Пока я не читаю «Волхва», а только переношу его из комнаты в комнату, разглядываю текст, суперобложку, играю, как кошка с мышью, чтобы все же впиться в безусловно греховное содержание.
А может, и сдам книгу нечитанной, чтобы сказать себе, что была возможность прочесть главный роман Фаулза, но я этого не сделал.
Я давненько проглотил его книгу «Коллекционер». Главный герой заклеивает скотчем рот любимой женщины и увозит ее в медвежий угол, в заброшенное жилье. Он пытается силком влюбить в себя эту девушку. Увы! Тщетно.
Мы ведь все – коллекционеры: всякую дребедень, а не только любимую женщину, тащим в свою нору, обкапываем похотливой слюной, демонстрируем знакомым. И еще любим все фотографировать, т. е. закатывать в консервные банки действительность. Снимки. Вот я в той же Греции, на горе Парнас. А вот Марина Мясникова, преподаватель Уральского университета. Рядом – пуп земли, больше похожий на вздыбленный фаллос. Античные греки – только плотью и жили.
Х (Хэмингуэй)
Это пепси-кола. Раз попробуешь, еще раз. И уже наркотическая вода войдет в рацион. А надо бы пить настой мяты, душицы, давленую клюкву. В этих травах и ягодах – душистая душа Родины. А то: «Он сказал», «Она сказала». Ходульный разговорник.

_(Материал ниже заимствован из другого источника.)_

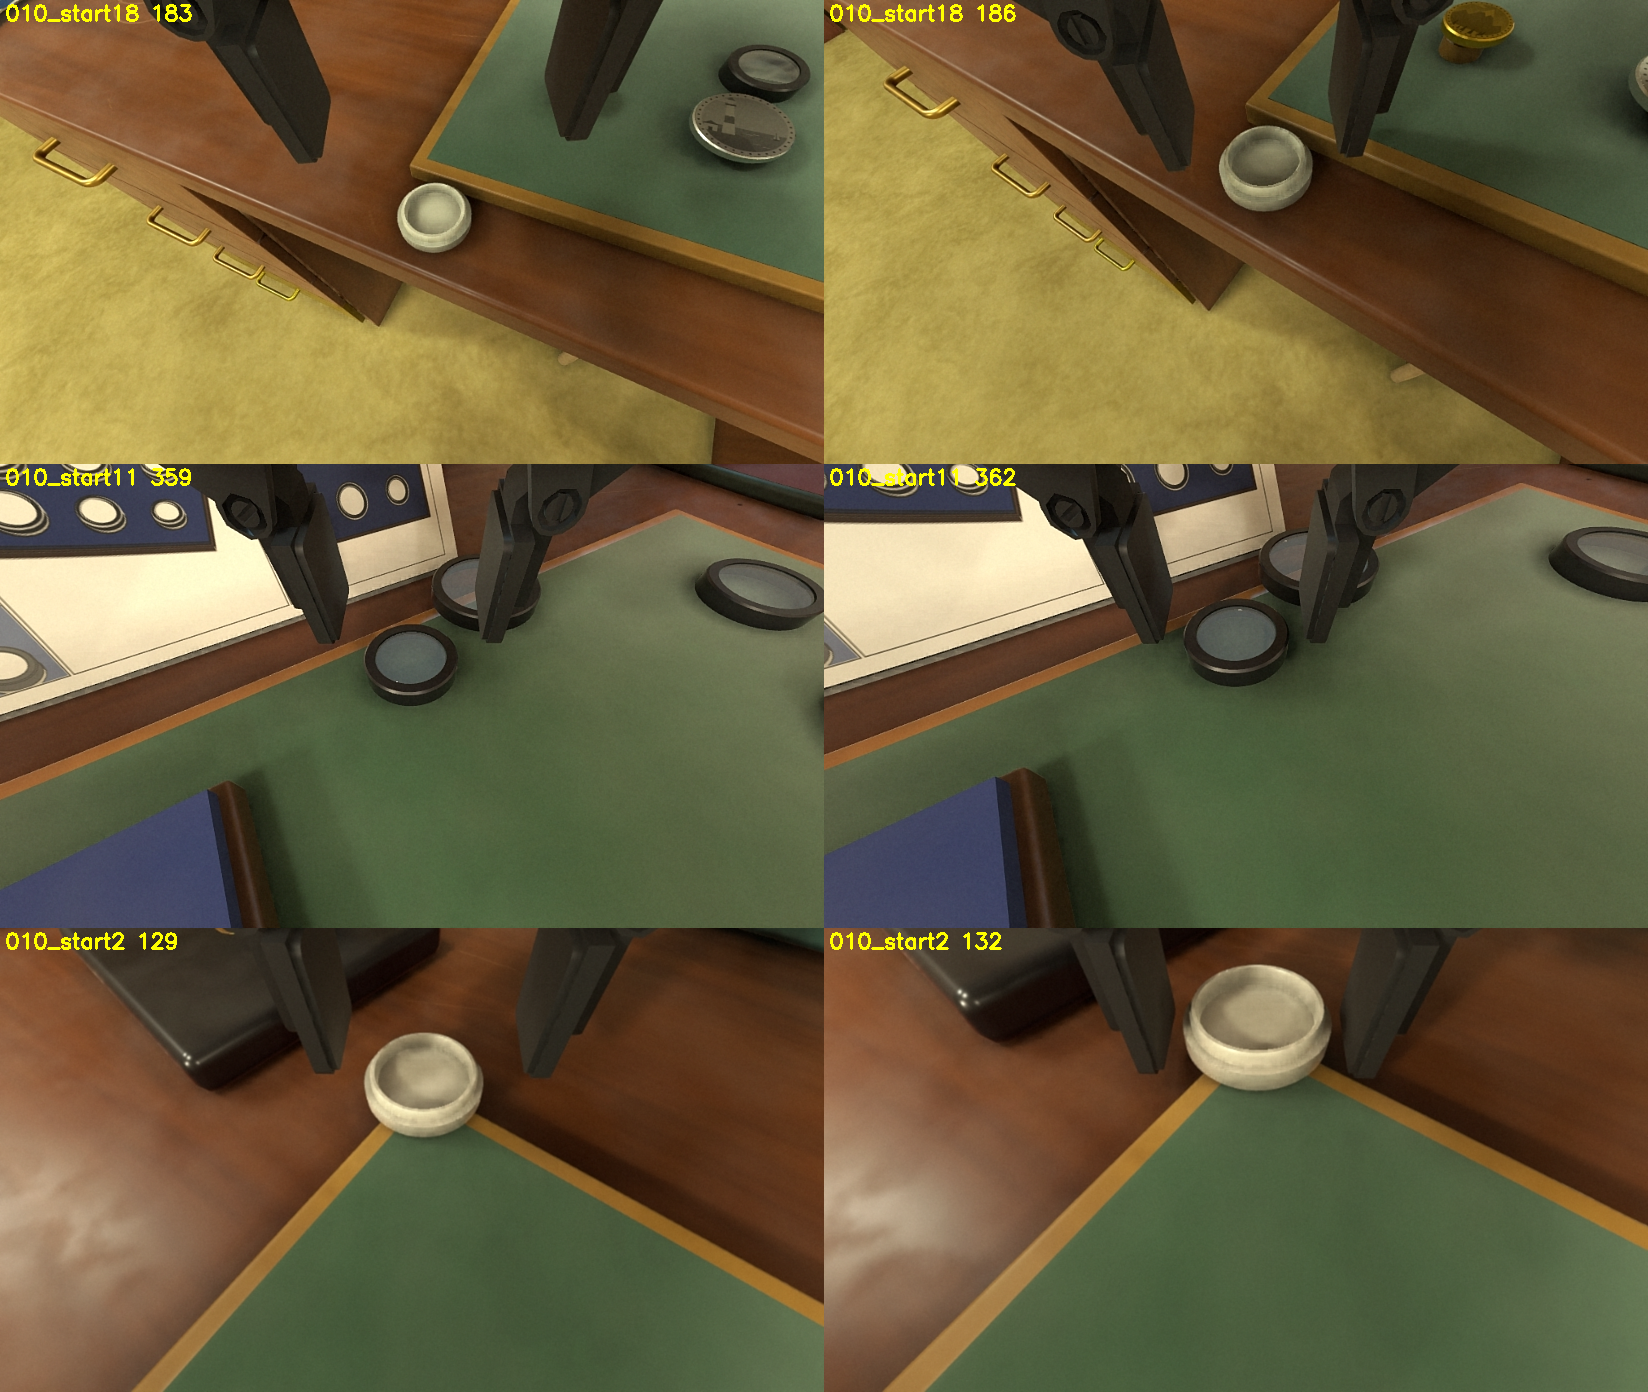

В семидесятых годах нам нравился сам Хэм, его натура, мужественный стареющий мужчина, охотник, рыбак, в соревнованиях по армреслингу (перетягиванию чужой руки) сутки боролся, пока от напряжения кровь из-под ногтей не начала сочиться. Вот – герой.
Мода пошла – под старика Хэма стали и окликать друг друга: «Ник», «Лю». И пить. Герои этого американского писателя ведь никогда не просыхают. И все же Хэмингуэй – последний натуральный писатель Соединенных Штатов.
И я помню ту бешеную радость, когда мой студенческий товарищ Саша Коровин привозил из своего маленького городка Ленинска черные книжечки с «Фиестой» и рассказом «У нас в Мичигане». Мать у Саши работала продавцом в книжном магазине.
Четыре черных тома Хэмингуэя двадцать лет нетронутыми простояли на моих книжных полках. И вот наконец его взяли почитать. Два года как не возвращают. Бог с ним, с Хэмом, не Лесков.